The craft’s first words, tweeted from 501 million miles away as it hurtled through the darkest reaches of the solar system, were simple: “Hello, world!”

But the relief they sparked at the mission’s ground control centre in Darmstadt, Germany was tangible. Because of Rosetta’s distance, it took 45 minutes for the signal to reach the ground stations - with every second of delay feeding fears that a technical glitch may have ruined the mission.

After 31 months of sleep, the probe is now ready resume its mission to drop a lander on the surface of a comet, furthering our knowledge of how the solar system first came into existence.

Rosetta is chasing 67P/Churyumov-Gerasimenko, an icy comet formed from cosmic debris some 4.6bn years ago, before material had formed to create the Earth and at a time when the sun was little but a new born star.

See the spaceship in plan, being constructed.. and on its way

Scientists hope the craft, which launched in 2004 from Kourou, French Guiana, will have closed the gap on its target ready for a landing by the end of the year.

Speaking after the signal came through, Andrea Accomazzo, the craft’s spacecraft operations manager, said: “I think it was the longest hour of my life, but also one of the most rewarding.”

Over the next few months Rosetta will chase down 67P before harpooning the frozen ball of dirty ice and attempting to make a soft landing on its surface. ESA scientist Matt Taylor compared the mission to the film ‘Armageddon’ - in which Bruce Willis’s character lands on an asteroid to prevent it from destroying Earth. “We look at comets as being a time capsule, they are relics from the beginning of the solar system,” he said.

The craft was effectively “put to sleep” to conserve power as it headed to regions as distant as the planet Jupiter, where the Sun's weak rays provide only limited amounts of energy. Unlike other long-distance space probes the craft has no nuclear batteries and instead relies on electricity generated by ultra-sensitive 15-metre long solar panels.
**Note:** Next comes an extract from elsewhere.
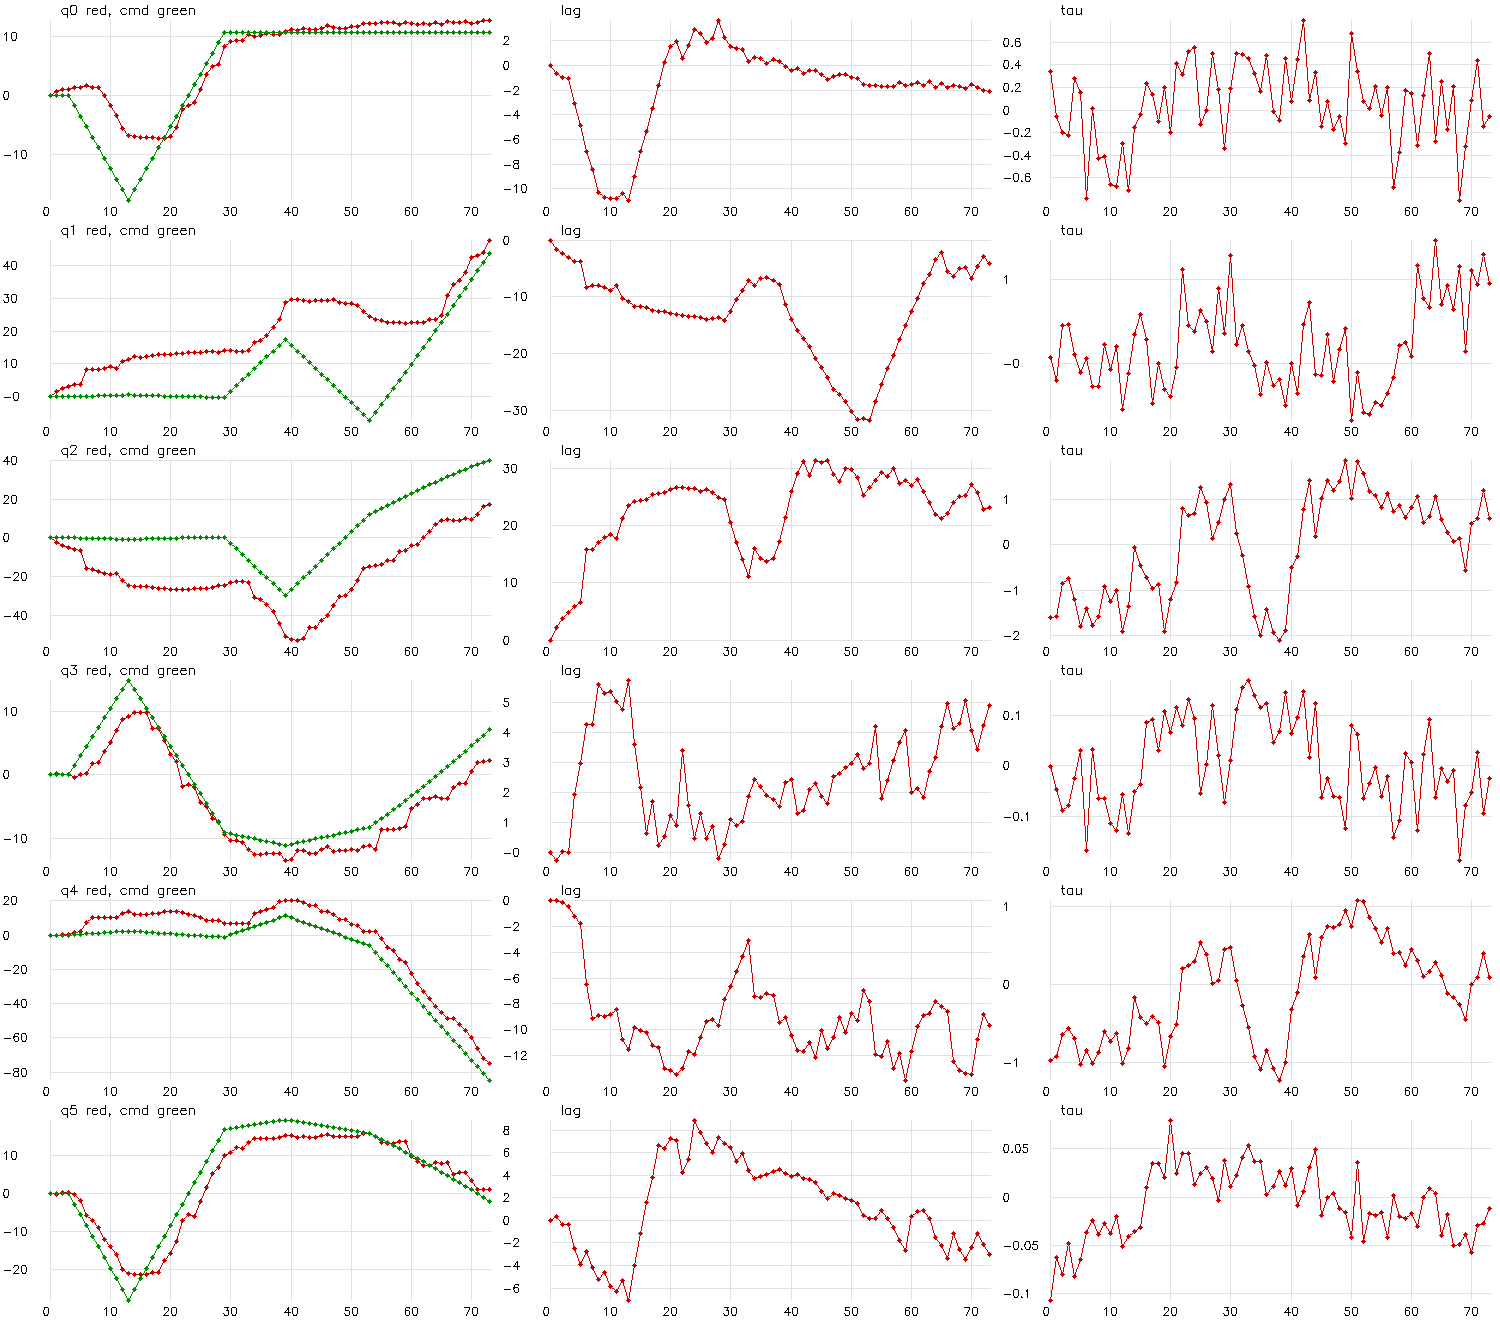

Ian Wright, Professor of Planetary Sciences at The Open University, said: “Now that Rosetta has woken up, we go back to waiting and hoping for the ongoing success of the mission. We hope the spacecraft will be operational, that our instrument survived hibernation, that the landing will be successful, that the drilling system will deliver samples of surface materials to Ptolemy, that the instrument operates as intended, and that the data can be communicated from the lander to the orbiter, and then back to Earth. Only then can we answer some of our questions. Even though Rosetta has woken up, many things still need to go right. Here’s to hoping that they do.”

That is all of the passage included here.